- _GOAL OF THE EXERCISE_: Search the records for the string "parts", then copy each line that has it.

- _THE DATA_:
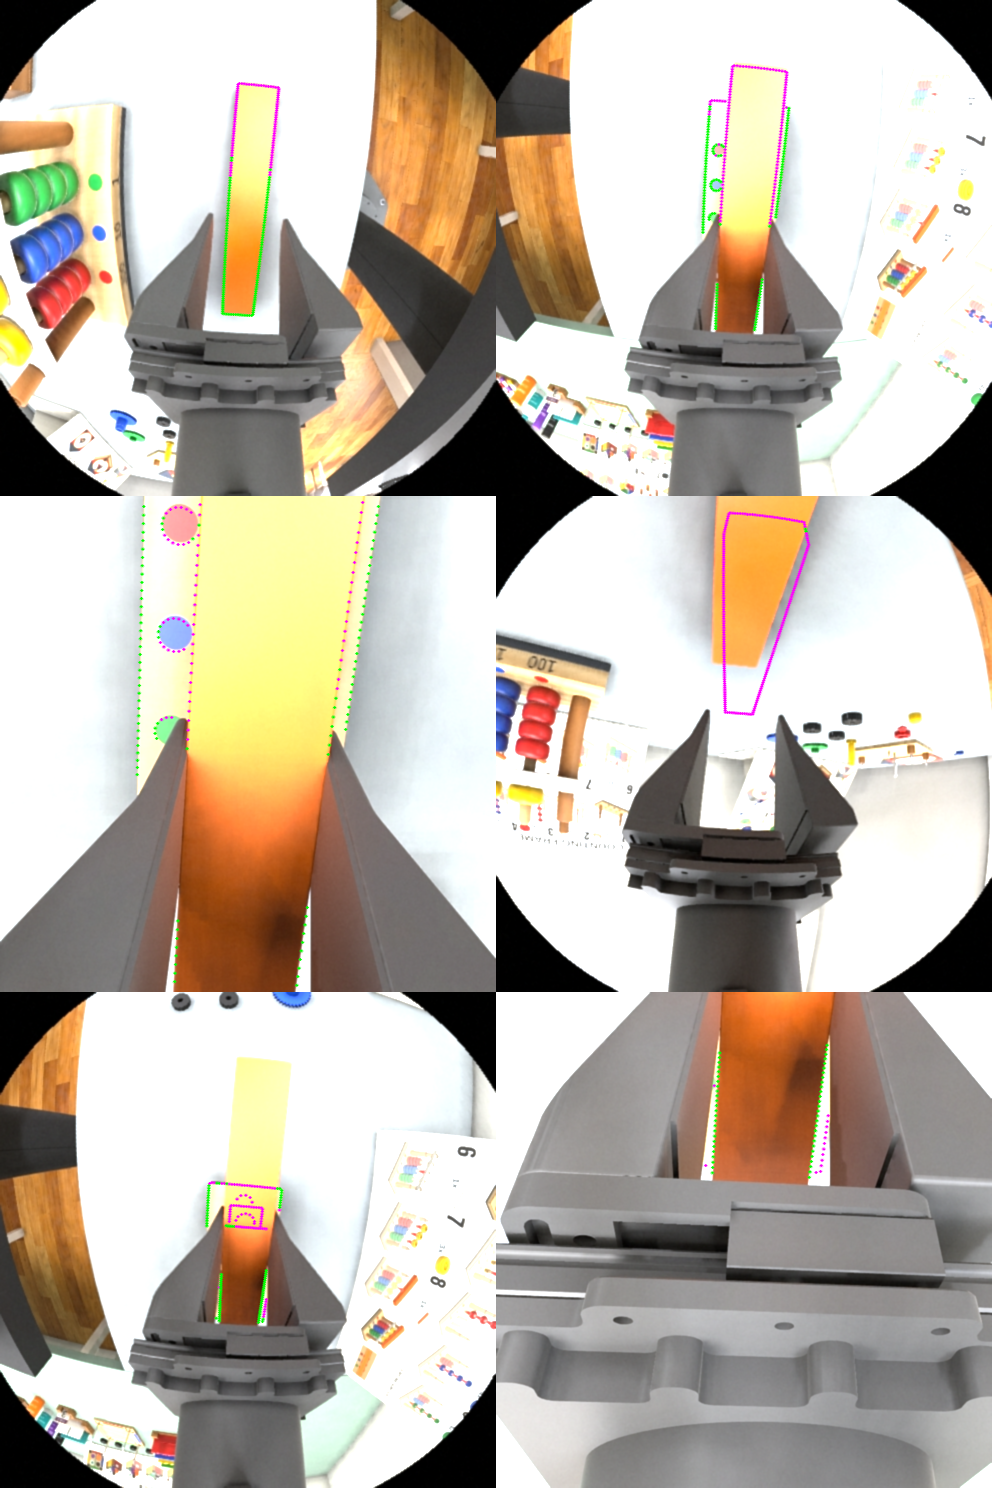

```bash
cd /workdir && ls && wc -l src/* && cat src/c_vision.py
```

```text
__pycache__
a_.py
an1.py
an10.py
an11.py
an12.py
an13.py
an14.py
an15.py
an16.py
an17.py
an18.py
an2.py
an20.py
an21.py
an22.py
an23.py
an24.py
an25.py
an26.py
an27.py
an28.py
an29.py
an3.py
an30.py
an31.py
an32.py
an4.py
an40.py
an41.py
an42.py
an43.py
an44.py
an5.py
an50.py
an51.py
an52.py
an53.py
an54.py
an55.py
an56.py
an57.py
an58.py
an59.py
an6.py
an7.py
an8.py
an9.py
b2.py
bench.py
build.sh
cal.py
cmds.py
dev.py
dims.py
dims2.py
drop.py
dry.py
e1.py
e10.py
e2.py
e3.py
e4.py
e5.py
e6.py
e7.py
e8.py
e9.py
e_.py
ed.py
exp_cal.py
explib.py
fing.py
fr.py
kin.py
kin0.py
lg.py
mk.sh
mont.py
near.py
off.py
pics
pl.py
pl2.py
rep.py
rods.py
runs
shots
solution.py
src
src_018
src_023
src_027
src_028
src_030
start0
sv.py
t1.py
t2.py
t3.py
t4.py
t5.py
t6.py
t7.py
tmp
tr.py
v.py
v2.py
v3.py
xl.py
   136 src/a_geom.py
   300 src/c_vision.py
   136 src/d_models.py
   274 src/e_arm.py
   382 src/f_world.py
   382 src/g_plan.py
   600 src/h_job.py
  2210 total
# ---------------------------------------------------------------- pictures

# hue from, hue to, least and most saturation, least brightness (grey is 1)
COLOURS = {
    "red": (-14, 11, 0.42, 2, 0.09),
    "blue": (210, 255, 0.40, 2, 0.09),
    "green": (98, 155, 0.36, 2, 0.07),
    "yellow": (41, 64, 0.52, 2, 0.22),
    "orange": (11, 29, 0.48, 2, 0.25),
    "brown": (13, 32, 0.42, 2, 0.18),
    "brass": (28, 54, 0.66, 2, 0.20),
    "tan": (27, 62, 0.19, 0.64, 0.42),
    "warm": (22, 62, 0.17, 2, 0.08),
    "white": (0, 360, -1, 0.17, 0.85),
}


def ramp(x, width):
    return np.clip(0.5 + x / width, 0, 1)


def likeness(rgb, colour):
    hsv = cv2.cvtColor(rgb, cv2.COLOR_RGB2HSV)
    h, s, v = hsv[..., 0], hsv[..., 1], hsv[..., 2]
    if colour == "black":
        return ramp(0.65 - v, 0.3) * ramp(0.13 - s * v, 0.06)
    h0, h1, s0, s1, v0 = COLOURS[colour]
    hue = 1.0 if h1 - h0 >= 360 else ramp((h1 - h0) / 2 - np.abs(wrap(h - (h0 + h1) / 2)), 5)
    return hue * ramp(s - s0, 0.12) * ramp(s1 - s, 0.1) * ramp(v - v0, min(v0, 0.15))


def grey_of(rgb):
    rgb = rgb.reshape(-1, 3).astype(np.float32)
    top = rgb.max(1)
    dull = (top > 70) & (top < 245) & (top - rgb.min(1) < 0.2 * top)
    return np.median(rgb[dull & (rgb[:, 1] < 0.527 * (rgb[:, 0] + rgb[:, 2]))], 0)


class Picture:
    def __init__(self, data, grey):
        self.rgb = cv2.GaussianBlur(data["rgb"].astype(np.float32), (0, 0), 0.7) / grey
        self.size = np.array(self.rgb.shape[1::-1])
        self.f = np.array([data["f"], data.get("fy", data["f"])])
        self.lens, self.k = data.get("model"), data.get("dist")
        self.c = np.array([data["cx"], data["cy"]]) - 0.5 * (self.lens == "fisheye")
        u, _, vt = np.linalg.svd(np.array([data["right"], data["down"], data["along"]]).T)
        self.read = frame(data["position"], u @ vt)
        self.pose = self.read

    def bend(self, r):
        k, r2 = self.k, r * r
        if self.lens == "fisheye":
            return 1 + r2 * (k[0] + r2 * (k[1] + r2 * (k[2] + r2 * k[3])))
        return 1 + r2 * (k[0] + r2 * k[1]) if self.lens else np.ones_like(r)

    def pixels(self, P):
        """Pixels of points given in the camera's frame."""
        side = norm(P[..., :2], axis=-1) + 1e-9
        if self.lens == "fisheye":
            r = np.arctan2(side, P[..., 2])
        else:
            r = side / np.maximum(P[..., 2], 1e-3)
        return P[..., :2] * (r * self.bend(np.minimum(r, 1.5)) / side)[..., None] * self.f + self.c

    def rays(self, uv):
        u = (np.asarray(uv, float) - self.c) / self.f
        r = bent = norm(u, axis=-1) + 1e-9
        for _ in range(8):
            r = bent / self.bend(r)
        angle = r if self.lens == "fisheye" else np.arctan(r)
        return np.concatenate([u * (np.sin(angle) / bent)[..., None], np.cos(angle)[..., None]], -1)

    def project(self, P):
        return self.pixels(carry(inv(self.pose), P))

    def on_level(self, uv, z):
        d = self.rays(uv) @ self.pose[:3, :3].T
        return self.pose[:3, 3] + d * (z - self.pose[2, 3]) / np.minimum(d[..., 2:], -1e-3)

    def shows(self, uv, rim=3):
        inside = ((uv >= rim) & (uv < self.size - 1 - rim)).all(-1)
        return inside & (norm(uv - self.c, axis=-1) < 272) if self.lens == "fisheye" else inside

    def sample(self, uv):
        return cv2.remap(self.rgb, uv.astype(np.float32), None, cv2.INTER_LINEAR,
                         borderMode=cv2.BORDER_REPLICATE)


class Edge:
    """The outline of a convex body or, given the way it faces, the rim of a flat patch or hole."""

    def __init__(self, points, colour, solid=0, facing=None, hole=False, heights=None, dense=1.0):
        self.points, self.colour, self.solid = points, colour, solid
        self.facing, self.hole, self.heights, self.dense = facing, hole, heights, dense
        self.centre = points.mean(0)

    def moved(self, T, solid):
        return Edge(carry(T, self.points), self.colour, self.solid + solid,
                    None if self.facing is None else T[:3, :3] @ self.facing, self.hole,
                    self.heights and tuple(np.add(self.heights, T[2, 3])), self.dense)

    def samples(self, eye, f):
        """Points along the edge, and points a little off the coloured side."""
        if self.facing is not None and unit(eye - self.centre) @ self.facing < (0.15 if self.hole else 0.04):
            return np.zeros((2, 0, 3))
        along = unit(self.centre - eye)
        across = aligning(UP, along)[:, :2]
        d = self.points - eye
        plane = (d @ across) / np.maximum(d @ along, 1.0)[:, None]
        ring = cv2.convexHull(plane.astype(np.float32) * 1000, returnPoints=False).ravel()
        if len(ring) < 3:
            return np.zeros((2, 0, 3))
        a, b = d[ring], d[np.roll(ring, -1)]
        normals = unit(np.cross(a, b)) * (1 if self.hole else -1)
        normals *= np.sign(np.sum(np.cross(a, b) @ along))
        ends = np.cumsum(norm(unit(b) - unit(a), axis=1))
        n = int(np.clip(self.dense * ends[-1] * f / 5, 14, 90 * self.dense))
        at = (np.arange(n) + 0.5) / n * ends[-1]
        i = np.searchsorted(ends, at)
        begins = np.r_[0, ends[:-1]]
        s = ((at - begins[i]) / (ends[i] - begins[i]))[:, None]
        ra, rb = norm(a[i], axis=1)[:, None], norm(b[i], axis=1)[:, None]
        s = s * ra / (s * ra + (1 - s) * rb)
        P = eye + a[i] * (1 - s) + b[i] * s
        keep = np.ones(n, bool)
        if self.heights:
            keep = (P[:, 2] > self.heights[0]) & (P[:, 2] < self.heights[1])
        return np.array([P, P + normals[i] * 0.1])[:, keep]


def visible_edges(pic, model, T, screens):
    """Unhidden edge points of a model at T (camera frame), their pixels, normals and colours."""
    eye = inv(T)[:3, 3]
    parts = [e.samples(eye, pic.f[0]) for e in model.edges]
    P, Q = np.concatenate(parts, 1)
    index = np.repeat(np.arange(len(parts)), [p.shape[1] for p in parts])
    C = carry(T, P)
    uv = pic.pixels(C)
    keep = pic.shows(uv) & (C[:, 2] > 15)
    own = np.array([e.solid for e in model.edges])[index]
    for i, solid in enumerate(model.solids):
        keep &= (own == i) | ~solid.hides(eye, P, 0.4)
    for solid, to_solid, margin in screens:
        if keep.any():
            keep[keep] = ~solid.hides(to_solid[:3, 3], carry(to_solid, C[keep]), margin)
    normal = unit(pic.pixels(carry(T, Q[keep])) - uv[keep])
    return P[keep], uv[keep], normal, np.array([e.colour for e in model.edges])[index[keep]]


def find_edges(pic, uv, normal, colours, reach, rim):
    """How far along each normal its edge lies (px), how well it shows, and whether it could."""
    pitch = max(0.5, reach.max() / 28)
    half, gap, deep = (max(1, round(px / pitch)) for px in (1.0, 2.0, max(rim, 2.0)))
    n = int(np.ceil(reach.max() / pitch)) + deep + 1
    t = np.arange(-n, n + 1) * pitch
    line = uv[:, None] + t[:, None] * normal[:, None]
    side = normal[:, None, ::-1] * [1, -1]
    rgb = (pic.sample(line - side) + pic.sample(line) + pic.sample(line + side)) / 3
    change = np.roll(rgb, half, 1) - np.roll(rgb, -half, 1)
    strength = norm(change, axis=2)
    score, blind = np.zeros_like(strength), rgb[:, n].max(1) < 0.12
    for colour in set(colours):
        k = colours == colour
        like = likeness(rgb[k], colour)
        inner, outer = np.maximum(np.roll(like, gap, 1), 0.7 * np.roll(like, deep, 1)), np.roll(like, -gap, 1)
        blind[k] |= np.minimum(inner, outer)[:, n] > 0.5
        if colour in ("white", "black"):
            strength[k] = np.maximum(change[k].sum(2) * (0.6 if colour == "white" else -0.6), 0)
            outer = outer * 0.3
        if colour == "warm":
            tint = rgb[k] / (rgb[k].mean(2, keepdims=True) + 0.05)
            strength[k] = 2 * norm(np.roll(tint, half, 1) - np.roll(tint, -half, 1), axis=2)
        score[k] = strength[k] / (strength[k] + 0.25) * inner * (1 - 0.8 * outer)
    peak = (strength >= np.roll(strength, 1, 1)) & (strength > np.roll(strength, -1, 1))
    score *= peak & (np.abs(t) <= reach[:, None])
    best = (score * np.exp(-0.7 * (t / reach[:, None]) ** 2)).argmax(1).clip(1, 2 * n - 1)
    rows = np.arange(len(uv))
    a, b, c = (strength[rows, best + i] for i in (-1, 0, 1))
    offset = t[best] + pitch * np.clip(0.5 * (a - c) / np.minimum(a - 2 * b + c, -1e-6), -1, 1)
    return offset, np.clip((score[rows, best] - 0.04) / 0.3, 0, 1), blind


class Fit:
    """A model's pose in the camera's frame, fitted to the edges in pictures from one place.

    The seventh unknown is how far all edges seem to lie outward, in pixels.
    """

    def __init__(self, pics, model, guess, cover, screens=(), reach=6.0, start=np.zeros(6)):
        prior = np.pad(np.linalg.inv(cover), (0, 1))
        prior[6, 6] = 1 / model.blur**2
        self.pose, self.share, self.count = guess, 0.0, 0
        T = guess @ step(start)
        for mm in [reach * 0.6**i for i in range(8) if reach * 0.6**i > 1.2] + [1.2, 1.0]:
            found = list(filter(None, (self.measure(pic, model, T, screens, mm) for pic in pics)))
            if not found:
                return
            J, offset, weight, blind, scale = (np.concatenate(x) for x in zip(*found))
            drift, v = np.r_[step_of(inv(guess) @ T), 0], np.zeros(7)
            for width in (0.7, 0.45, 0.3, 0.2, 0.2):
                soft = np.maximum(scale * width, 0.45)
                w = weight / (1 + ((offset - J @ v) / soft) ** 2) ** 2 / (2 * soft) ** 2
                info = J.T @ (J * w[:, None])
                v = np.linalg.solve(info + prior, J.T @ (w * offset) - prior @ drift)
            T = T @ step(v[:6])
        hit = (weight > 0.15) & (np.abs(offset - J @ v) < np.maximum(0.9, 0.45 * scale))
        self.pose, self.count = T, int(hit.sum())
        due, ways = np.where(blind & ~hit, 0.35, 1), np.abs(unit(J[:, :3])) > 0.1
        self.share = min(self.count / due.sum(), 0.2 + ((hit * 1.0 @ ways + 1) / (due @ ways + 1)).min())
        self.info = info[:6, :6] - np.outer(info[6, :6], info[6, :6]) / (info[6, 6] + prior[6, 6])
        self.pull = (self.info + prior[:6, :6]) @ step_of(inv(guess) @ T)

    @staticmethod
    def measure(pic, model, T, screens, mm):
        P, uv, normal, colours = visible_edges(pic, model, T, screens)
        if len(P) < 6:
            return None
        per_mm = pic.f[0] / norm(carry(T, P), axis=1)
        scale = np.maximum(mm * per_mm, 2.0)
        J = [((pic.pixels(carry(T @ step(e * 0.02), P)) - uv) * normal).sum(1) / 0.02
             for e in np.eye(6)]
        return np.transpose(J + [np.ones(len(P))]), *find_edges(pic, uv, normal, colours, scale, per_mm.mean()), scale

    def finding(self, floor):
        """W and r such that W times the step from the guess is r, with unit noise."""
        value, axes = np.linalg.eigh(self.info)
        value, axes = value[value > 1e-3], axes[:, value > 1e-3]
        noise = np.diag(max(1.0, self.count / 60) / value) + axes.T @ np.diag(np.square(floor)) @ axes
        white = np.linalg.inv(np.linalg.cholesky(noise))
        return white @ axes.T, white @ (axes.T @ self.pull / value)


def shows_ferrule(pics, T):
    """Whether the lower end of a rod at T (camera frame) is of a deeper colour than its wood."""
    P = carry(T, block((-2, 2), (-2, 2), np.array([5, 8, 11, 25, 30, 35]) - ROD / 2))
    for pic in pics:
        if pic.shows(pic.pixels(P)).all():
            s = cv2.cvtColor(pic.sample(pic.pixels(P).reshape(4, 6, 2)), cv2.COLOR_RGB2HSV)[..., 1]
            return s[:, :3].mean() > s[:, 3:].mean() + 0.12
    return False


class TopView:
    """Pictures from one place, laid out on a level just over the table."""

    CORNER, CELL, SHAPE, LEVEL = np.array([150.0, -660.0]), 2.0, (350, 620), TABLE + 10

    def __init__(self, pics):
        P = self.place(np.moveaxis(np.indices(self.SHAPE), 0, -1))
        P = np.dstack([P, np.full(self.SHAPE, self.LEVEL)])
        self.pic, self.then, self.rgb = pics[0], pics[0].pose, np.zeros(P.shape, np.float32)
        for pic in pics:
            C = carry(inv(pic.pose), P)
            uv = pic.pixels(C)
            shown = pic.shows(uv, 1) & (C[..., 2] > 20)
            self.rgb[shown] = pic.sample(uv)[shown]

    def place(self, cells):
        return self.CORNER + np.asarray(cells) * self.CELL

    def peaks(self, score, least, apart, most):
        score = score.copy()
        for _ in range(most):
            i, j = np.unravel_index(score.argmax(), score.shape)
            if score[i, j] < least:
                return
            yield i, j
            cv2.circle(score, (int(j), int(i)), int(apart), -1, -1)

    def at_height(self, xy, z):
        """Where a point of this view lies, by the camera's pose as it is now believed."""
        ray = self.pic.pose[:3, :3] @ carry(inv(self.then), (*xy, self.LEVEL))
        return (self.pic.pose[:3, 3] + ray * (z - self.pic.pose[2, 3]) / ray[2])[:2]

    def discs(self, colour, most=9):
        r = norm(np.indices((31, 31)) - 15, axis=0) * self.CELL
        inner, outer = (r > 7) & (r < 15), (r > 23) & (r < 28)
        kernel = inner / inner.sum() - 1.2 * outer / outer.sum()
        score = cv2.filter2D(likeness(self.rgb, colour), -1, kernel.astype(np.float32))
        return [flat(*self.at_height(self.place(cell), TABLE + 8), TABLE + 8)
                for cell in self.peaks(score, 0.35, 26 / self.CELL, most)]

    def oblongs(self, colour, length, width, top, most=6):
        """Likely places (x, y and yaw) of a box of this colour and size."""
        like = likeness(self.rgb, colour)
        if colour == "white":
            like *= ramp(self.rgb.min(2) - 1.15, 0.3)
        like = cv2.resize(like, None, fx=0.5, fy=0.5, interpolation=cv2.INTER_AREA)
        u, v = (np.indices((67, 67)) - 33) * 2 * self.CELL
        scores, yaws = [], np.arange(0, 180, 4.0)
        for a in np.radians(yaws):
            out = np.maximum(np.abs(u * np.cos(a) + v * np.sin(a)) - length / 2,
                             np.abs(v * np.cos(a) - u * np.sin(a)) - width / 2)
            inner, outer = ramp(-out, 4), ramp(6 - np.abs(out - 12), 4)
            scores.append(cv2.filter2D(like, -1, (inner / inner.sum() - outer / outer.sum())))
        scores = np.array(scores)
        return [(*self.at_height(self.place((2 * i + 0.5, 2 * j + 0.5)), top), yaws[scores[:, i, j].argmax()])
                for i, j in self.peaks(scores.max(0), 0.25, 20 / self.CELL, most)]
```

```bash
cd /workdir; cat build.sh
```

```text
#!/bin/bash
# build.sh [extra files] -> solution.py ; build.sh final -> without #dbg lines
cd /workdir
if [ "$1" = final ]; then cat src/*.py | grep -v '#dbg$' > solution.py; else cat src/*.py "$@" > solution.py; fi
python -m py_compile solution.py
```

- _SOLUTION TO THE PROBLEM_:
    parts = [e.samples(eye, pic.f[0]) for e in model.edges]
    P, Q = np.concatenate(parts, 1)
    index = np.repeat(np.arange(len(parts)), [p.shape[1] for p in parts])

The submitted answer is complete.